Сверканула отточенная сталь, хрястко булькнуло и из голов караульщиков, разваленных надвое, поперла жижа тягучая, розовая, на холодец похожая.

Орловчан же с тех пор и след простыл. Сказывали, будто бы год спустя видели их на новгородской дороге — на конях, о саблях, озорующих. А чертов камень тоже вскоре с глаз пропал — подкопали его да и зарыли в глубокой ямине. А поверх, говорят, сам Брюс хоромы себе задвинул, добротные, на аглицкий манер. Во как!

Андрон (1980)

Ну и как тут у нас дела? — Иван Ильич вышел из метро, осмотрелся, довольно выругался и махнул рукой в сторону кафешки, скорбно притулившуюся на краю просторного заснеженного пятака. — Дело, Андрюха, будет!

Над дверями виднелась надпись «Кафе мороженое», несколько кривоватая, выцветших тонов, зато букетики в руках цыганок, шастающих по тротуару вдоль фасада, были жезнеутверждающего канареечного колера.

— Угу…

Андрон коротко кивнул, сбил на затылок шапку и следом за Иваном Ильичом пошел на свою новую работу. Что-то не очень-то ему верилось, что здесь, среди сугробов, за обоссаной стеной кафешки лежат те самые золотые россыпи, тайну которых открыл ему тесть. Не так давно, с месяц назад.

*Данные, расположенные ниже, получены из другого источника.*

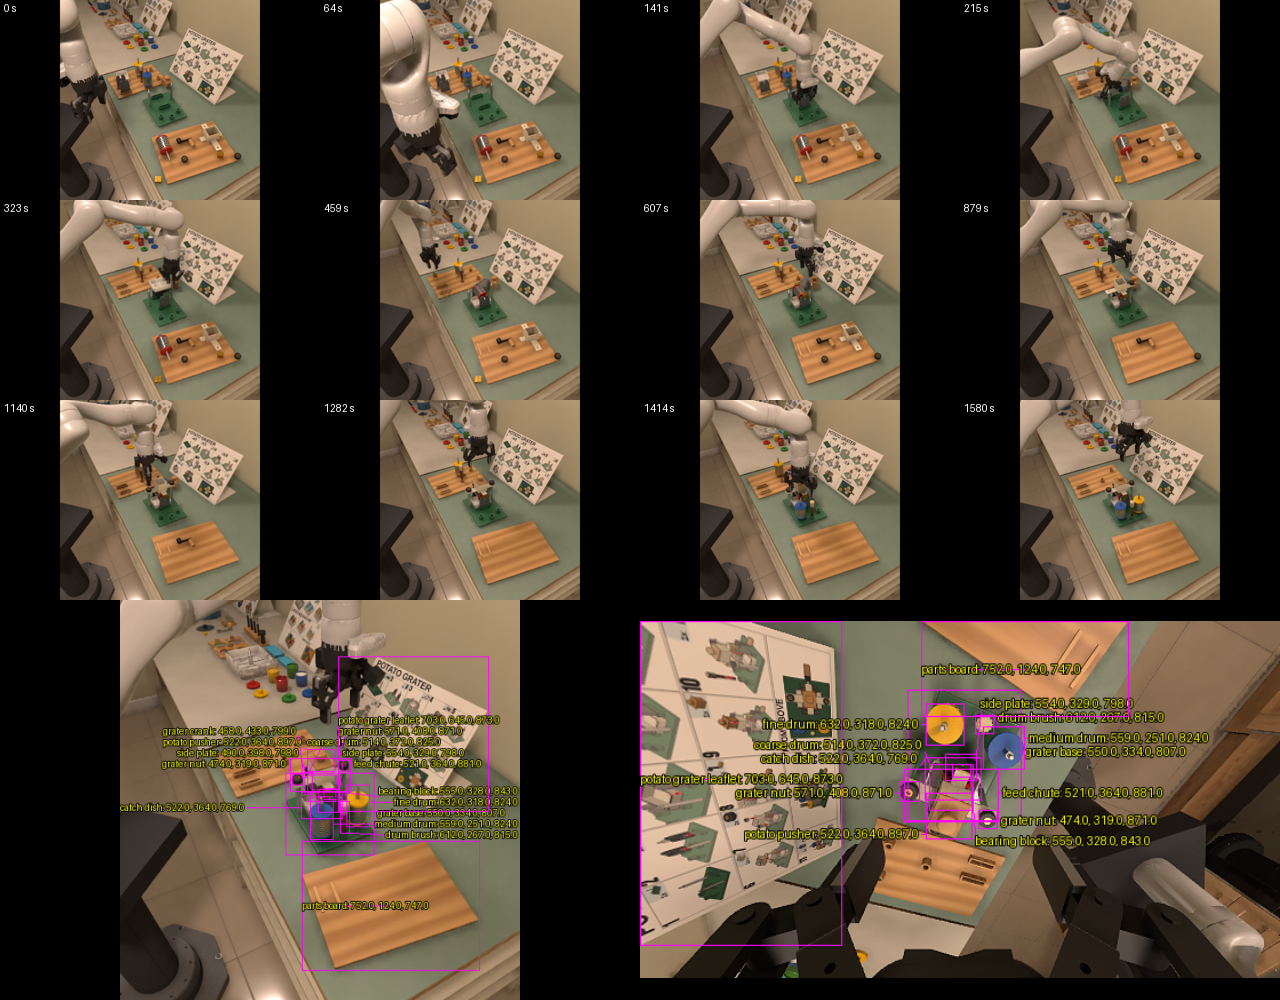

«Слушай меня, Андрей, внимательно, — сказал ему тогда Иван Ильич, серьезный и непривычно трезвый, — хорош тебе херней страдать, двигай ко мне в напарники. Лешке мудаку дадим пинка, директору Сергею Степановичу тыщу дадим, и все будет в ажуре. За сезон накалымишь столько, сколько инженеру и не снилось. Двигай, говорю, такую мать!»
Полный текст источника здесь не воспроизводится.